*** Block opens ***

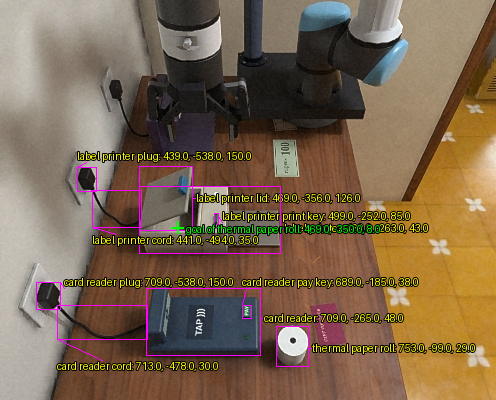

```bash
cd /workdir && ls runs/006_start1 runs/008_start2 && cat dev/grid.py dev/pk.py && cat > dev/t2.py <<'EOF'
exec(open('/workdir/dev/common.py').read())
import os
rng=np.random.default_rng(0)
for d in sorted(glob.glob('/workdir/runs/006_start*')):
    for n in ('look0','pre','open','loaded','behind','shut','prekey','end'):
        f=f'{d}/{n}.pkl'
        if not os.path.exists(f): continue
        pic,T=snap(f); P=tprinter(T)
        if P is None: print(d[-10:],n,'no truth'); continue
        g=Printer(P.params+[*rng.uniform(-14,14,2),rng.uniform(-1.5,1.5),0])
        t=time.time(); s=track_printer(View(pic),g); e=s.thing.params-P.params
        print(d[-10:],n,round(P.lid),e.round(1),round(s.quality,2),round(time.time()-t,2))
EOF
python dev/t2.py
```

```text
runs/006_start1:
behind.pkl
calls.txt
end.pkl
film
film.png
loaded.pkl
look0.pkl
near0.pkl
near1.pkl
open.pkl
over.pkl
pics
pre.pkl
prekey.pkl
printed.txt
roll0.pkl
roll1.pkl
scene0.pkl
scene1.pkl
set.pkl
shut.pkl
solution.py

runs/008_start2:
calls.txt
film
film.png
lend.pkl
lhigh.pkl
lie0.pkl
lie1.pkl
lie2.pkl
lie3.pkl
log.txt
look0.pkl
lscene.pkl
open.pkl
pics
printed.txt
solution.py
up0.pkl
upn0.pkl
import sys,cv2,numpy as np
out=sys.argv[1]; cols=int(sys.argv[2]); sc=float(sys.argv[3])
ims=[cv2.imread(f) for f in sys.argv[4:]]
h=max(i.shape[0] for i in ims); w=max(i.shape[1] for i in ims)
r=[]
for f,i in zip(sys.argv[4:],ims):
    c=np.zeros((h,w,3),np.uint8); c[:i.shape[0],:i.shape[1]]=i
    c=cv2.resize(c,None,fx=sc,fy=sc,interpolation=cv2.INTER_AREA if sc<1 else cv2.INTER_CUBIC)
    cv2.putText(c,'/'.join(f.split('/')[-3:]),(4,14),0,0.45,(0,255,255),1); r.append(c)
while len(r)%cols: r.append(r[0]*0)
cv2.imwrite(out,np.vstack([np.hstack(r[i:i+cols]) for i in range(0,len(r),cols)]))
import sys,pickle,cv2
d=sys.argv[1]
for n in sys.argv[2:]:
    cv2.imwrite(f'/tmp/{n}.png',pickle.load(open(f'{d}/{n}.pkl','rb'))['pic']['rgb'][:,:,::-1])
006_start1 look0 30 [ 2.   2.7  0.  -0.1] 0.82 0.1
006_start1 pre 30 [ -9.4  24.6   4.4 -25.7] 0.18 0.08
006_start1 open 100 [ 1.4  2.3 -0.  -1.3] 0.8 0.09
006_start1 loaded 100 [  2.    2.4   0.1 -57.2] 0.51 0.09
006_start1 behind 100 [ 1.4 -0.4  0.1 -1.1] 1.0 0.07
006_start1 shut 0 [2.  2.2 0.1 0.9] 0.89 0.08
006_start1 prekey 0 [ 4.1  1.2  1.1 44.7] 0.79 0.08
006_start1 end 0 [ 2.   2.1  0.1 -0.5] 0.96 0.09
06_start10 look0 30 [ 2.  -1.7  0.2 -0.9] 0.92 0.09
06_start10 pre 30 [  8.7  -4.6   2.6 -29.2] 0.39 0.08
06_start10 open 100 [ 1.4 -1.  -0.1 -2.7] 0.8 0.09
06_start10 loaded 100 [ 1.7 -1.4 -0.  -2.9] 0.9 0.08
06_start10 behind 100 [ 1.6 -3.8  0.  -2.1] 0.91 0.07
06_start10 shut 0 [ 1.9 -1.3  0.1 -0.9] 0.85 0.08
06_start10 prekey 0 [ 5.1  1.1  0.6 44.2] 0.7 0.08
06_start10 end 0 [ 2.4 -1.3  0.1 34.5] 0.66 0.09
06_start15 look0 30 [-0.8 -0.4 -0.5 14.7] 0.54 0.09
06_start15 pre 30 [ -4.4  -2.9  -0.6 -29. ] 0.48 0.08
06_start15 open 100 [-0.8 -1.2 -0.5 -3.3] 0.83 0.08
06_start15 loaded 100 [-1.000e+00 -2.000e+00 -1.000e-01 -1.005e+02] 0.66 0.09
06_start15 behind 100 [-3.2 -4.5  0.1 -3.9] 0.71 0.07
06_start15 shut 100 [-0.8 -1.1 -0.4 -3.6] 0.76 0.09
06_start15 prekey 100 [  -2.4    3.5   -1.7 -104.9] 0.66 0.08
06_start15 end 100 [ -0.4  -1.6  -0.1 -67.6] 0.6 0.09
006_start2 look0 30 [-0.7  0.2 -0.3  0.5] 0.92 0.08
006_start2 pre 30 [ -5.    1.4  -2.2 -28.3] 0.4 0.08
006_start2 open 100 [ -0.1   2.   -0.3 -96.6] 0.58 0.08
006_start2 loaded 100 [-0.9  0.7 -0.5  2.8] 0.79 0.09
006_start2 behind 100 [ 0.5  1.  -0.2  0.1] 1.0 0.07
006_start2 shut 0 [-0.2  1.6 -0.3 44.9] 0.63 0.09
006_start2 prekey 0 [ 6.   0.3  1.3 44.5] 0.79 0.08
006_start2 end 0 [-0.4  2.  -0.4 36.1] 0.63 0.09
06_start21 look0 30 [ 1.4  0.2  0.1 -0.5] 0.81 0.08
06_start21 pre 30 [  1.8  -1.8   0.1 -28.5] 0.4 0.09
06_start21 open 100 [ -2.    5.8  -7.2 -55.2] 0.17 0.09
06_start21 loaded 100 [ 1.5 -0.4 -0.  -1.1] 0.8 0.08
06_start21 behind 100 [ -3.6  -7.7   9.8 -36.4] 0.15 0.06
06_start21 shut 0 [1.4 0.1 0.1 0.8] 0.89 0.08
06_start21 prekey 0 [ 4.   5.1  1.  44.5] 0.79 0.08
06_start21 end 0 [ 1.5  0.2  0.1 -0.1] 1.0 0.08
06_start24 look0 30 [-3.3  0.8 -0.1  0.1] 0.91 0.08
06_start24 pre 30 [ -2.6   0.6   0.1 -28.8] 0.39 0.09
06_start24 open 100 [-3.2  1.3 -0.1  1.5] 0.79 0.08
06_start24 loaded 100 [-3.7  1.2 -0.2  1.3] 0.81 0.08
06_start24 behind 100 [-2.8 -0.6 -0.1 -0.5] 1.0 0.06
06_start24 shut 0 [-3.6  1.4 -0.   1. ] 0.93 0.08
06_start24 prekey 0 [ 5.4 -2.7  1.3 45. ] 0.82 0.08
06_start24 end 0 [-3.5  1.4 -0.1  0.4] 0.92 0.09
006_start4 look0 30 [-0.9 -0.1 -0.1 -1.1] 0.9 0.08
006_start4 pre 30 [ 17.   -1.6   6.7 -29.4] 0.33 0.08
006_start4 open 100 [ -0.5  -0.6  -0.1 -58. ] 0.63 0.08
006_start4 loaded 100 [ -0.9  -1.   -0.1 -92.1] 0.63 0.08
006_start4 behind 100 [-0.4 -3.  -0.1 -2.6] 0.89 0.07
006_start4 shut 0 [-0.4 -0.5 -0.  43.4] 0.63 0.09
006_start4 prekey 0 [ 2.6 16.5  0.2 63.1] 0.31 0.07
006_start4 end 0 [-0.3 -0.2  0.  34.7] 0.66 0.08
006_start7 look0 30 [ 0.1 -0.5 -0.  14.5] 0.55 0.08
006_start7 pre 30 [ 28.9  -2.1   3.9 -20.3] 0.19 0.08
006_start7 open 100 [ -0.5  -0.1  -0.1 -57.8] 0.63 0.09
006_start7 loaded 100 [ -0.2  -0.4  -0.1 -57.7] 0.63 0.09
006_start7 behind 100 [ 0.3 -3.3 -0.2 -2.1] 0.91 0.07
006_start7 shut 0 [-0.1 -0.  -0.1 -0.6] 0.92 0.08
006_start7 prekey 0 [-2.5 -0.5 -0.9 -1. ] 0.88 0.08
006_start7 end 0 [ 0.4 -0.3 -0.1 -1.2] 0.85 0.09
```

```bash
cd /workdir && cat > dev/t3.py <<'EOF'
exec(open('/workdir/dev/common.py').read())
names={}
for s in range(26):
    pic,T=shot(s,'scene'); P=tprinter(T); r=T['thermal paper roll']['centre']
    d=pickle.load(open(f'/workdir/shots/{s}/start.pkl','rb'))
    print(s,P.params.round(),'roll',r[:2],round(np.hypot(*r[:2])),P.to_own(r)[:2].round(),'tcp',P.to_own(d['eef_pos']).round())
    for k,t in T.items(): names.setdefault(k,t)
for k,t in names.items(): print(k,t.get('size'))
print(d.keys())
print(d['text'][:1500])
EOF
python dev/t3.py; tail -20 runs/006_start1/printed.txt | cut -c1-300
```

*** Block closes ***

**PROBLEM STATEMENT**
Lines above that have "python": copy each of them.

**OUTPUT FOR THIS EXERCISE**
python dev/t2.py
python dev/t3.py; tail -20 runs/006_start1/printed.txt | cut -c1-300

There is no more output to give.